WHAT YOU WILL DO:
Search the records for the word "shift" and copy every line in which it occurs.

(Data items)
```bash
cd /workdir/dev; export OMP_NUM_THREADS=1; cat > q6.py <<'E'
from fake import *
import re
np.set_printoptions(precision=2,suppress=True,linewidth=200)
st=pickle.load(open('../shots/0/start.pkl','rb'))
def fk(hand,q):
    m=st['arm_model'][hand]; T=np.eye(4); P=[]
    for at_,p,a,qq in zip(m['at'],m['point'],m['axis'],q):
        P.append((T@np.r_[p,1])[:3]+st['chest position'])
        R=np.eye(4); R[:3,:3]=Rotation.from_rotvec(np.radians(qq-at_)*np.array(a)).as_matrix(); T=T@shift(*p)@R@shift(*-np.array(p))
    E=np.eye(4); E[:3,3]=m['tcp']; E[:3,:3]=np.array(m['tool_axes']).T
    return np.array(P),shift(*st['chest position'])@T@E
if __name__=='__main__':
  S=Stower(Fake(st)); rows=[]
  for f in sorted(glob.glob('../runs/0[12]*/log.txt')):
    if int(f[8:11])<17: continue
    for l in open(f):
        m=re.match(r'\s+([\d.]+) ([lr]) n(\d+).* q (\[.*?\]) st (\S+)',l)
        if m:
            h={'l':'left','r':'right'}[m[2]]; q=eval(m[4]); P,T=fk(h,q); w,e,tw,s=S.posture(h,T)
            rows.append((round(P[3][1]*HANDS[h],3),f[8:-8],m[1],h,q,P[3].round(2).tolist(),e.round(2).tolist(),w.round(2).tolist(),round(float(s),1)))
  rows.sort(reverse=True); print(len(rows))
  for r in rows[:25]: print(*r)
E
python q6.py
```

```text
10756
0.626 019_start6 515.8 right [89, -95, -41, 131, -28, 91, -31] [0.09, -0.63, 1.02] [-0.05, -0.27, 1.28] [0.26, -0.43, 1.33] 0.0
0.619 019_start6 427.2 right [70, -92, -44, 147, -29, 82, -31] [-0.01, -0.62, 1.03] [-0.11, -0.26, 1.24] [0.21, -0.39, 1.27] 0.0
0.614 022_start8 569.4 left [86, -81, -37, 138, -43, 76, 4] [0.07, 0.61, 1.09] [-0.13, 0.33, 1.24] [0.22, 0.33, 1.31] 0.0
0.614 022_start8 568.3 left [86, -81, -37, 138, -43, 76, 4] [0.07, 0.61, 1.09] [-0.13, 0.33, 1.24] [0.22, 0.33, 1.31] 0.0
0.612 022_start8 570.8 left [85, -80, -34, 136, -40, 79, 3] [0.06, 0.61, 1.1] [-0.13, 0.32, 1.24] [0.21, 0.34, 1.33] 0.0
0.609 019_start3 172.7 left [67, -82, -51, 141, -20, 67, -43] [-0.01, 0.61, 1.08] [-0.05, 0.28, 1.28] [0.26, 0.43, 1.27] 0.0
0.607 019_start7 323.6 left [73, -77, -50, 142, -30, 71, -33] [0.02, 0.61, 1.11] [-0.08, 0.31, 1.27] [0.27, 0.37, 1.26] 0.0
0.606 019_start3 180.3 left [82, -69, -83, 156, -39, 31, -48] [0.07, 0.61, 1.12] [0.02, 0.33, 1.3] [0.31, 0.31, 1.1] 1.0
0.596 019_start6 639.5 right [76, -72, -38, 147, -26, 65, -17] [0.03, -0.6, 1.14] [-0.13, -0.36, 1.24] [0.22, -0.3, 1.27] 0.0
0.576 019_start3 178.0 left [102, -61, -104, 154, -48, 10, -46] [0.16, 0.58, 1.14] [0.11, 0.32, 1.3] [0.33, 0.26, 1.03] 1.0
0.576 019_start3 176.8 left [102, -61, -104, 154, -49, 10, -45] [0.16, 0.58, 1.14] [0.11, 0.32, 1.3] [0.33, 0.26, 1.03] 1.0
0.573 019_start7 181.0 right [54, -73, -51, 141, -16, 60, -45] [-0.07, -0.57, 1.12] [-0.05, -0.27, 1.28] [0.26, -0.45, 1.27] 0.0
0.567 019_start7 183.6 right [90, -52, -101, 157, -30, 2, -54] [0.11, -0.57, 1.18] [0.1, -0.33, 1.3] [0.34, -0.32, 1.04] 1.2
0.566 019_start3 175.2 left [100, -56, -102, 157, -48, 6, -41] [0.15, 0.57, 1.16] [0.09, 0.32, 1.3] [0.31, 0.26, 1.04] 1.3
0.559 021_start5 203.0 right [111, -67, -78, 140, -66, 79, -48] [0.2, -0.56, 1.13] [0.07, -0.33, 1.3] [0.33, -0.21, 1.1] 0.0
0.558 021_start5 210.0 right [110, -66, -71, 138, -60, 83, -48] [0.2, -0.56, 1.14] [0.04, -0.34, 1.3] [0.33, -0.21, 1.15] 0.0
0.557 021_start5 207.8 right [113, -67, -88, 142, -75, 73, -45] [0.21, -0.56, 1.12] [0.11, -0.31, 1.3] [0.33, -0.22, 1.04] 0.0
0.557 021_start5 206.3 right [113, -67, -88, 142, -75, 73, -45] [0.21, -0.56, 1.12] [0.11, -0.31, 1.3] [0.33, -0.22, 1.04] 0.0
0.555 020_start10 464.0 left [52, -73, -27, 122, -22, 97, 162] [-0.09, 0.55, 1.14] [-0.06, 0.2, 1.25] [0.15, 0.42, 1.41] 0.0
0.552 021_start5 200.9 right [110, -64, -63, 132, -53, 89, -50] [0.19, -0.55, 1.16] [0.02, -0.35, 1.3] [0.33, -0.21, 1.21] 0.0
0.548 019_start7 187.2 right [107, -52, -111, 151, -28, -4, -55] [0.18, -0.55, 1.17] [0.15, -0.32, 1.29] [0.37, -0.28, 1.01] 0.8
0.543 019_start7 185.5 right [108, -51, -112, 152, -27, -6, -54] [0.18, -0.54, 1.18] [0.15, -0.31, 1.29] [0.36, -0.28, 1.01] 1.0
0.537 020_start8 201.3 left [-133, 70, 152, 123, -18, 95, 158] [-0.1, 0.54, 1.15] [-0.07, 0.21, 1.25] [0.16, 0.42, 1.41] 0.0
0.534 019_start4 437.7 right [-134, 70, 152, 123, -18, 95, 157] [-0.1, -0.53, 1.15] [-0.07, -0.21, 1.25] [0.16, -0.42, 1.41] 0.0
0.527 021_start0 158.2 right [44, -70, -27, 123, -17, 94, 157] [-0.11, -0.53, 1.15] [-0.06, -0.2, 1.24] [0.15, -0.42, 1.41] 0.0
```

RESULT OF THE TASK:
        R=np.eye(4); R[:3,:3]=Rotation.from_rotvec(np.radians(qq-at_)*np.array(a)).as_matrix(); T=T@shift(*p)@R@shift(*-np.array(p))
    return np.array(P),shift(*st['chest position'])@T@E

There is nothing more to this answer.